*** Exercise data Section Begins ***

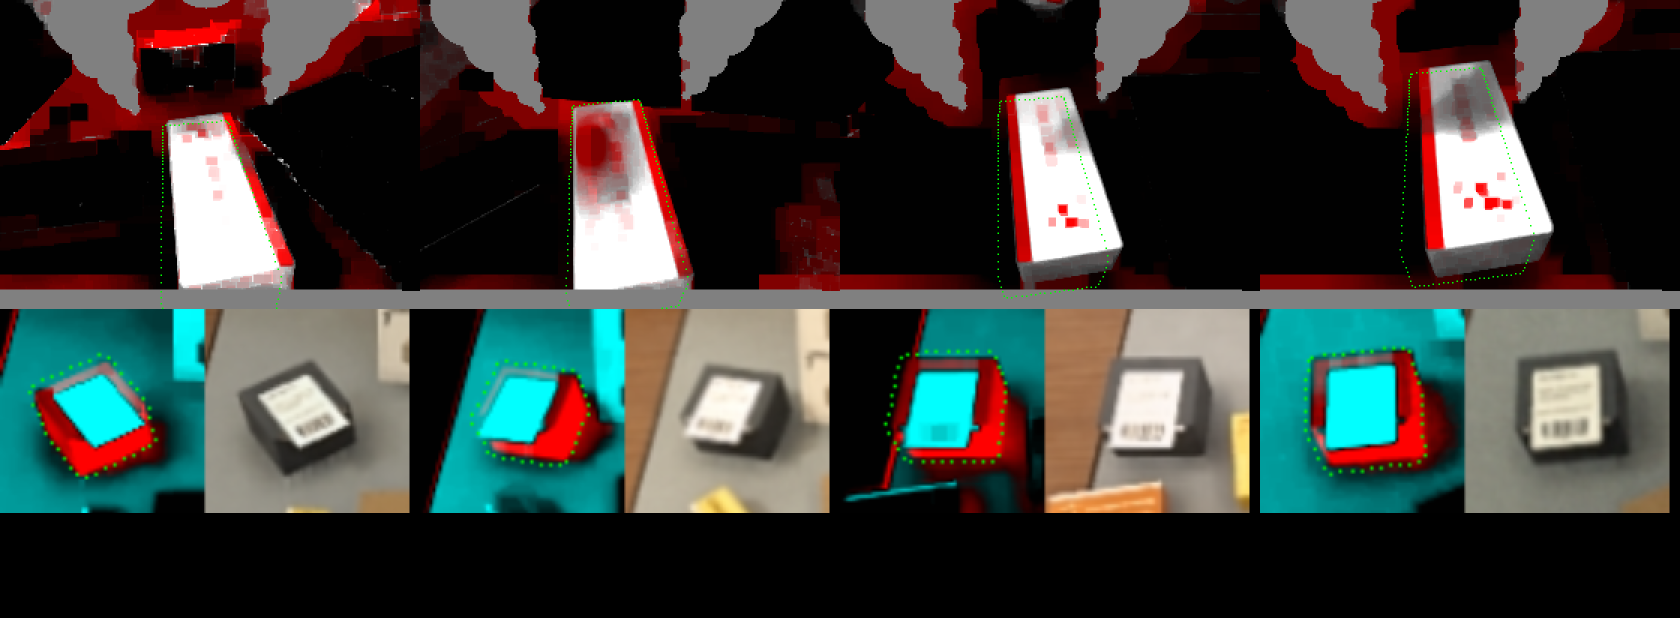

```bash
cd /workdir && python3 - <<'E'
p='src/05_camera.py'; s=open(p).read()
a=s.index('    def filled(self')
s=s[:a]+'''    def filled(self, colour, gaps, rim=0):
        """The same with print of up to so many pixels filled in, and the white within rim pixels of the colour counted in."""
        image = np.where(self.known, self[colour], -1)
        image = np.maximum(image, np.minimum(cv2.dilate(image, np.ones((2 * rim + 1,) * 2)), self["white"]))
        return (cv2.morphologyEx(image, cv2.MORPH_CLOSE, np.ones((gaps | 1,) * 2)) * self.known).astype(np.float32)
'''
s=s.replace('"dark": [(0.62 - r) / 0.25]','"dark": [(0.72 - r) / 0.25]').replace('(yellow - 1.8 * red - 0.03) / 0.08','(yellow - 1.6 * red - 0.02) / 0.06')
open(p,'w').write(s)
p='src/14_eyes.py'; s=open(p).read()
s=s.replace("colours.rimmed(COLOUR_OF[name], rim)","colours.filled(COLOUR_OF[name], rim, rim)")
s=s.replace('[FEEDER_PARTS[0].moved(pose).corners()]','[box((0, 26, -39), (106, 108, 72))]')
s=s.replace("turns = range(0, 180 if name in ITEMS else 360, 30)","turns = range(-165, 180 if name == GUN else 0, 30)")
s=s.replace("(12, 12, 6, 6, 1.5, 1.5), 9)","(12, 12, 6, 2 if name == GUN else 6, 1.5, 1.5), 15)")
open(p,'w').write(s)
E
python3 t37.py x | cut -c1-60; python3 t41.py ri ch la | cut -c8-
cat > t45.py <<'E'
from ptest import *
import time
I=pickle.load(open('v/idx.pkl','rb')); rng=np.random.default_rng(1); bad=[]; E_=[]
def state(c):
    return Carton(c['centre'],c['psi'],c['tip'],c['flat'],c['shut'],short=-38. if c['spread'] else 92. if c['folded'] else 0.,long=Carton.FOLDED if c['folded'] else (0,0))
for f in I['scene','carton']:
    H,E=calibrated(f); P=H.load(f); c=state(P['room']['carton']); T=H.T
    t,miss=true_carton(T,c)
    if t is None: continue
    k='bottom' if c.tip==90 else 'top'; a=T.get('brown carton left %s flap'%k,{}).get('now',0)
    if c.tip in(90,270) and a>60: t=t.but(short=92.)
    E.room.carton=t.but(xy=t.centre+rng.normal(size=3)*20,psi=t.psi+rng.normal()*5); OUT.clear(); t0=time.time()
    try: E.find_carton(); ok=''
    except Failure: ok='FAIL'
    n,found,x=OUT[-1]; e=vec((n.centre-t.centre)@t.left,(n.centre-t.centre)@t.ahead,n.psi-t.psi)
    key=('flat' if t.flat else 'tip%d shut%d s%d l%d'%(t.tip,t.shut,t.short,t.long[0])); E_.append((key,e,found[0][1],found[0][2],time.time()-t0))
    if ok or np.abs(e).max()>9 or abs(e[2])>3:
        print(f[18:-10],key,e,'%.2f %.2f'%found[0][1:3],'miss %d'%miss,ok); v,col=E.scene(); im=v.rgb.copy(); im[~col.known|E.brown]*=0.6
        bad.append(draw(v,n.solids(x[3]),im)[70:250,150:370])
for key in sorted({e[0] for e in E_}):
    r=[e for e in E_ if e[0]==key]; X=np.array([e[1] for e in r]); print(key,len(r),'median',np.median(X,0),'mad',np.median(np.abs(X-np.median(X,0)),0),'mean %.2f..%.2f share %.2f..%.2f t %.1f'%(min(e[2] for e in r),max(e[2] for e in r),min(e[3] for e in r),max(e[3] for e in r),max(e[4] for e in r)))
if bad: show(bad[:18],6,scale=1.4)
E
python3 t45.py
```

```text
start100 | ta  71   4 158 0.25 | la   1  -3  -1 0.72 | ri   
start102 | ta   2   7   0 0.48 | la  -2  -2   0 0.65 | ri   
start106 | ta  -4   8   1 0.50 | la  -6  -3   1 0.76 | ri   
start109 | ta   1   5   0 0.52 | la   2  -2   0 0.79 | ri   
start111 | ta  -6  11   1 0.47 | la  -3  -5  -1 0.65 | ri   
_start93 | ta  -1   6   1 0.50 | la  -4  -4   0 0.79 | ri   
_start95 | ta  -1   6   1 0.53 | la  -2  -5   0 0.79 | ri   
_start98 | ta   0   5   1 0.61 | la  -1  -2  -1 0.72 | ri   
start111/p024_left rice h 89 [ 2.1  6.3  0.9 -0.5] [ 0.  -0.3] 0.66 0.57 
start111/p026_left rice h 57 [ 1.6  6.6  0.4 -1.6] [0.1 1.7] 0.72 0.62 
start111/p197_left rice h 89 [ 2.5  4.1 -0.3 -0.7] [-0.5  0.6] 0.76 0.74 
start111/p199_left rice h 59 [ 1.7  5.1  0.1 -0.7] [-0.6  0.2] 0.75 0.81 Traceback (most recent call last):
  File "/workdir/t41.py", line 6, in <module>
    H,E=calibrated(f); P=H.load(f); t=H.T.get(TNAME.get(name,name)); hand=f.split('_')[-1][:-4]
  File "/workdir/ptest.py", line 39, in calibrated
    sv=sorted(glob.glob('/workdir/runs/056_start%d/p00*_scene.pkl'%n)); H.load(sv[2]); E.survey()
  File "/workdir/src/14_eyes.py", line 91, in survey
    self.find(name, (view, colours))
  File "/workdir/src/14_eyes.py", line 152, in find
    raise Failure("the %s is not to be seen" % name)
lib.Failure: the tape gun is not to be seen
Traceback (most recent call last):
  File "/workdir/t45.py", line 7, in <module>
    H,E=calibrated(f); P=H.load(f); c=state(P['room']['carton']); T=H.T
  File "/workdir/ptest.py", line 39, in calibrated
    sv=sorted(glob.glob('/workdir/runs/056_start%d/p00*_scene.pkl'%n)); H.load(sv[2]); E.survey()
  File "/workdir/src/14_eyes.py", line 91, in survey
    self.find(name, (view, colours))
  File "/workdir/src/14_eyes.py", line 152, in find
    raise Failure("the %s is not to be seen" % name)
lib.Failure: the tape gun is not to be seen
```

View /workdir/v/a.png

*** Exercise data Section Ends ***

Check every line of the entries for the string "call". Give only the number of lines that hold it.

2